Plus he wouldn’t even let a bidder arrange for shipping, it was strictly “you come pick it up” – and he was not precisely in a dense urban center like LA or NYC where he might still have a large pool of bidders; it was maybe a suburb of Tucson if memory serves. That’s actually the one thing that makes me think he was a guy who didn’t quite ‘get it’ rather than a total scammer – I’d expect a scammer to ship from a PO Box and want you nowhere near him for a live pickup.

It can be hard to tell the scamsters from those who truly just don’t understand what they need to do, or who think they have something they don’t. What’s not usually hard to tell is the auctions you need t

Kind of hard to do that as ebay will want their fees if it sold, although some have done that and paid the fees just so ebay won’t find out they were bidding against themselfs.

Not talking overpriced listings, although the athearn engine for $1500.00 is amusing, but the the items like someone paying over $400.00 for an mdc hon3 engine, now it was nicely done but!!! and I followed the sale all the way though, but what I had in mind really was items like the empty floquil bottle of driftwood stain that went for over $20.00 almost listed my three bottles at that price and they are full.

How about the retired, but fully functional, chinese steam locomotives for $100,000 each, shipped to a U.S. port of your choice. Once it got to port, it was your problem. Anyone who’s been here for a while may have seen the Iowa Interstate with a pair of them. Same ones. Repair parts are available from China, presumable off of already retired engines.

Brad

A year or two ago I saw an actual Amtrak F-40PH for sale for 2 million bucks. Not an HO scale but the real locomotive. It was pretty neat to read about though as the guy told all about the rebuilding cycles an engine goes through and all that. Needless to say I got outbidded.[(-D]

There’s a downside to drinking excessive amounts of coffee or triple lattes while bidding. This isn’t a goofy buyer’s listing, but it tickles me. Take a look at the bidding history. This guy was determined.

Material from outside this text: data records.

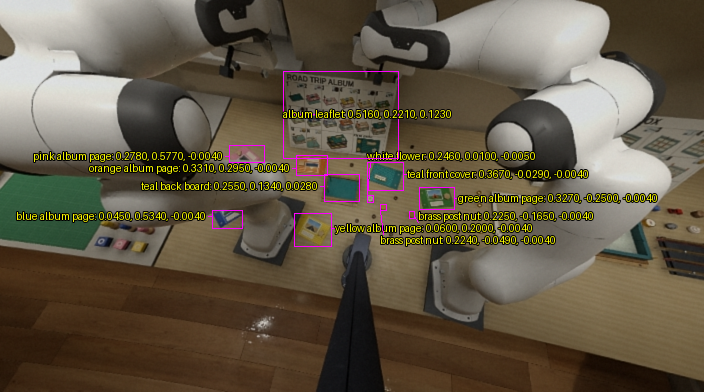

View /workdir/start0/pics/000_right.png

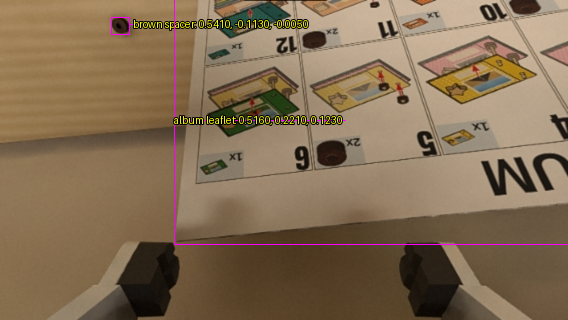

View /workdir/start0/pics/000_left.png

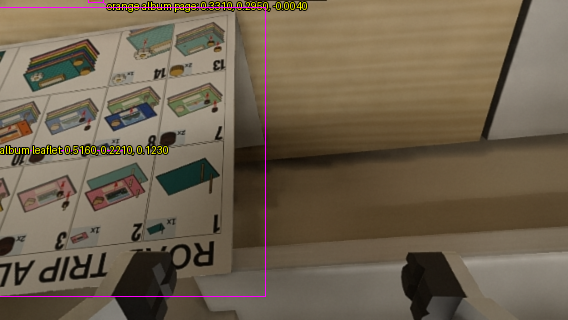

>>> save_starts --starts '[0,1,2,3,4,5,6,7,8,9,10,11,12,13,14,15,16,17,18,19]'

http://cgi.ebay.com/ws/eBayISAPI.dll?ViewItem&ssPageName=ADME:B:WNA:US:73&item=180034836163&id=&refitem=260001490020&itemcount=8&refwidgetloc=watch_reminder_email&refwidgettype=osi_widget&isfrommerc=1

These Genoa’s aren’t worth that much in mint condition, much less with obvious wheel wear.

Nelson

That is a great example of what is referred to as “nibbling”. I hate it. Grow some &@lls and bid your max the first time!!!

It’s not that!!! bad, maybe double but I looked and he got some deals in the past but also seems to like to pay top $ for revirossi.

I agree Smitty. If he was willing to pay that much he should have entered over $100 outright. What a waste of time.

And I like Rivarossi too, mainly for nostalgic reasons, but he got rooked. I’ve seen them go for much less mint.